George Gershwin had already achieved massive popularity through his songs and shows, but his was the music of the gifted street musician rather than the academic conservatoire pupil. This spurred North American composers to redouble their efforts to develop a distinctive, national style. The way was clear for a creative voice to emerge that would draw together the various strands of American popular and folk music for concert-hall presentation, and Copland proved to be the right person in the right place at the right time.
All those notes, and to what end? His singer-pianist mother prescribed a healthy diet of opera, ballet and orchestral concerts in addition to piano and violin lessons, but it was not until he saw the great Polish pianist-composer Paderewski give a sensational recital in that he fixed his sights on becoming a composer.
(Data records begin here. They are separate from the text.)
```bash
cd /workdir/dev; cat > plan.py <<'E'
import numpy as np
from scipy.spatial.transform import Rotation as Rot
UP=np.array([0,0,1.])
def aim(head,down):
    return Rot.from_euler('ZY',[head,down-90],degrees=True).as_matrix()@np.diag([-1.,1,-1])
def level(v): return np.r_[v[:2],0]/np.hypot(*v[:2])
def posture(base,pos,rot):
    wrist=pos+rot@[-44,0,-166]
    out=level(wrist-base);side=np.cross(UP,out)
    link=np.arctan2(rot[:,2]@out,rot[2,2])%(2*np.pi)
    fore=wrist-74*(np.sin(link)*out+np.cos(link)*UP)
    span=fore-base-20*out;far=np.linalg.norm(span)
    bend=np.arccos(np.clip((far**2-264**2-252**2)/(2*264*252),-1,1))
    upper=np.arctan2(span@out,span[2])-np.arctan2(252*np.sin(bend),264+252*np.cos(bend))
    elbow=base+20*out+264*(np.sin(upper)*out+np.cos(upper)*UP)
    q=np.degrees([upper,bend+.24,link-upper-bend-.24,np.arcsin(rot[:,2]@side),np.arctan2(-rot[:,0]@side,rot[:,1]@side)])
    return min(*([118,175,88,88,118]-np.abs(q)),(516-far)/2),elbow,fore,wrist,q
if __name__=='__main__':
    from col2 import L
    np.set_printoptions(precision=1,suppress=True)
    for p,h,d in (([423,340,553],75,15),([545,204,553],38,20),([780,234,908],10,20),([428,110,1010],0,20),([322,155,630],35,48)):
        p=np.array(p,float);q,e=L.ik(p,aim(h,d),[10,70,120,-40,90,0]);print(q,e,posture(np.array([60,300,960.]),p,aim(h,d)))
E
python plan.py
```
Two years later he began lessons with Rubin Goldmark, who ensured that Copland was brought up to speed with the music of the great Romantic masters. However, Copland was already hankering after something more stylistically adventurous, as witness the Debussyian heartbeat of his first published composition, The Cat And The Mouse for solo piano.
Now there was simply no holding him back. Between and Copland bathed in the artistic hot-spring that was post-war Paris, under the intellectually bracing guidance of Nadia Boulanger. Having absorbed everything from Ravel and Satie to Proust and Picasso, Copland returned home determined to put the United States on the musical map once and for all. It was distinctive in its use of polyrhythm and polyharmony, particularly in the cowboy songs. In the early s, Copland produced two important works intended as national morale boosters.
Fanfare for the Common Man , scored for brass and percussion, was written in at the request of the conductor Eugene Goossens, conductor of the Cincinnati Symphony Orchestra. It would later be used to open many Democratic National Conventions, and to add dignity to a wide range of other events. Many Americans have performed the recitation, including politicians, actors, and musicians and Copland himself, with Henry Fonda doing the most notable recording.
Continuing his string of successes, in Copland composed the ballet Rodeo, a tale of a ranch wedding, written around the same time as Lincoln Portrait.
This was a recreation of Appalachian fiddler W. This fragment lifted from Ruth Crawford Seeger is now one of the best-known compositions by any American composer, having been used numerous times in movies and on television, including commercials for the American beef industry. Copland was commissioned to write another ballet, Appalachian Spring , originally written using thirteen instruments, which he ultimately arranged as a popular orchestral suite.
Graham took the score and created a ballet she called Appalachian Spring from a poem by Hart Crane which had no connection with Shakers. It was an instant success, and the music later acquired the same name.
Copland, when I see that ballet and when I hear your music I can see the Appalachians and just feel spring. Skip to main content. In his ballets— Billy the Kid , Rodeo , and Appalachian Spring ; Pulitzer Prize, —he made use of folk melodies and relaxed his previous style to arrive at a sound more broadly recognized as "American. Copland's concern for establishing a tradition of music in American life increased when he became a teacher at The New School for Social Research at Harvard University, and as head of the composition department at the Berkshire Music Center in Tanglewood, Massachusetts, a school founded by Koussevitzky.
Beginning with the Quartet for Piano and Strings , Copland made use of the methods developed by Austrian American composer Arnold Schoenberg, who developed a tonal system not based on any key. This confused many listeners. Copland's most important works of these years include the Piano Fantasy , Nonet for Strings , Connotations , and Inscape The Tender Land represents an extension of the style of ballet to the opera stage. Copland spent the final years of his life living primarily in the New York City area.
He engaged in many cultural missions, especially to South America. Although he had been out of the major spotlight for almost twenty years, he remained semiactive in the music world up until his death, conducting his last symphony in He was remembered as a man who encouraged young composers to find their own voice, no matter the style, just as he had done for sixty years.
Copland, Aaron, and Vivian Perlis. Copland: through New York: St. Copland: Since Martin's Press, Pollack, Howard. Toggle navigation.